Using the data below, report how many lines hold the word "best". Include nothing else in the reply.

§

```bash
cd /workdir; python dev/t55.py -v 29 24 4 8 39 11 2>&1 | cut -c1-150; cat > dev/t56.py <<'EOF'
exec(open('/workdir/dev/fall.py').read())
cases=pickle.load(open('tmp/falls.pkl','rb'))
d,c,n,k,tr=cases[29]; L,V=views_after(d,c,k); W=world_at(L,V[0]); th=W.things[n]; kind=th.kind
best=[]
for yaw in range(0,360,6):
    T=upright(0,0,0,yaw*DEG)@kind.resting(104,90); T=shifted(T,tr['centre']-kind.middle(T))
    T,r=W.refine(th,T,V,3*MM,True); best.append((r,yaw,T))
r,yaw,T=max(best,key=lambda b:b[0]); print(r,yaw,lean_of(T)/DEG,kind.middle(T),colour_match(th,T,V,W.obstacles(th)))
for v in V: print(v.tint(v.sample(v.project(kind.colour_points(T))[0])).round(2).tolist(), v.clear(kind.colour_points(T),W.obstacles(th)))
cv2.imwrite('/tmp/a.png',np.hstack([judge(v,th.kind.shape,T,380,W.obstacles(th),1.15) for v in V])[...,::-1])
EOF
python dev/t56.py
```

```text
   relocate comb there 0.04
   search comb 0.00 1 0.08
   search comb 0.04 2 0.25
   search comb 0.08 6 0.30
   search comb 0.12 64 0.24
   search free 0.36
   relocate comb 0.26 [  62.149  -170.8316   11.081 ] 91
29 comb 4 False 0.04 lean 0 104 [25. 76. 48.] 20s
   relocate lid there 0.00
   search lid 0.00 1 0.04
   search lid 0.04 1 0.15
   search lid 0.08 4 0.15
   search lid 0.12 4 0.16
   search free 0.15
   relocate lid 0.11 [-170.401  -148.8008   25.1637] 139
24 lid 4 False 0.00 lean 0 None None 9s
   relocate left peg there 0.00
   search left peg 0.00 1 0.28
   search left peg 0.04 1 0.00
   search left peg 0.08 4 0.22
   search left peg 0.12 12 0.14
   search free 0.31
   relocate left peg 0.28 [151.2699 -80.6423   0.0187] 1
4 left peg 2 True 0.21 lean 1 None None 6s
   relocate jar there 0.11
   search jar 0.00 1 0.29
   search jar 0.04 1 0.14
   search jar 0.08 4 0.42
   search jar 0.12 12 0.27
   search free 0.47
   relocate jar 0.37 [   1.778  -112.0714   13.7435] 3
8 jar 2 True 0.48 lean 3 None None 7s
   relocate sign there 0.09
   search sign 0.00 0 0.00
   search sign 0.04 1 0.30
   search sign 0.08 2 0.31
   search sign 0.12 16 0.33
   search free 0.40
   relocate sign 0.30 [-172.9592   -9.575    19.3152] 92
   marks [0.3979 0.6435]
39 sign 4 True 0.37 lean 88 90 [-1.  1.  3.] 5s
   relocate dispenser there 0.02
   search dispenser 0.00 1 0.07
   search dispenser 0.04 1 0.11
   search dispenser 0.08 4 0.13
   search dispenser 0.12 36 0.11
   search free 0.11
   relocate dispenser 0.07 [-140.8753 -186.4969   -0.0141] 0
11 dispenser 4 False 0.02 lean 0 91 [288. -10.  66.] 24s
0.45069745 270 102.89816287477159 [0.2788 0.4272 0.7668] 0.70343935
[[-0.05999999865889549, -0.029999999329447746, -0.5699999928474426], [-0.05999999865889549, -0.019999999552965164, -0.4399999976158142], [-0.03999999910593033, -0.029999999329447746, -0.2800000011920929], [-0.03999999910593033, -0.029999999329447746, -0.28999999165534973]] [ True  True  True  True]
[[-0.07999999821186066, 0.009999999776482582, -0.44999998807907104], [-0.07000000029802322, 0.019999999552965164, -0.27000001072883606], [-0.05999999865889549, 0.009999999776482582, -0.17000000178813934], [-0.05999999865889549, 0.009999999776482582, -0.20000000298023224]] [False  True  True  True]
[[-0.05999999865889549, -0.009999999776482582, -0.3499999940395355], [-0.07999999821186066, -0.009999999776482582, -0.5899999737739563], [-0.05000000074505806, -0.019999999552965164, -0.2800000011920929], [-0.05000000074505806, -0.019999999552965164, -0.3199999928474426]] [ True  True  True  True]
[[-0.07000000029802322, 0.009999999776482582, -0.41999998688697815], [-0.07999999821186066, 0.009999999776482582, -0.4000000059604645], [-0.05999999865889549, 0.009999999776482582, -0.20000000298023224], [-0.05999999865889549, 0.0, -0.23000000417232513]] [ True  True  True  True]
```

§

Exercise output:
3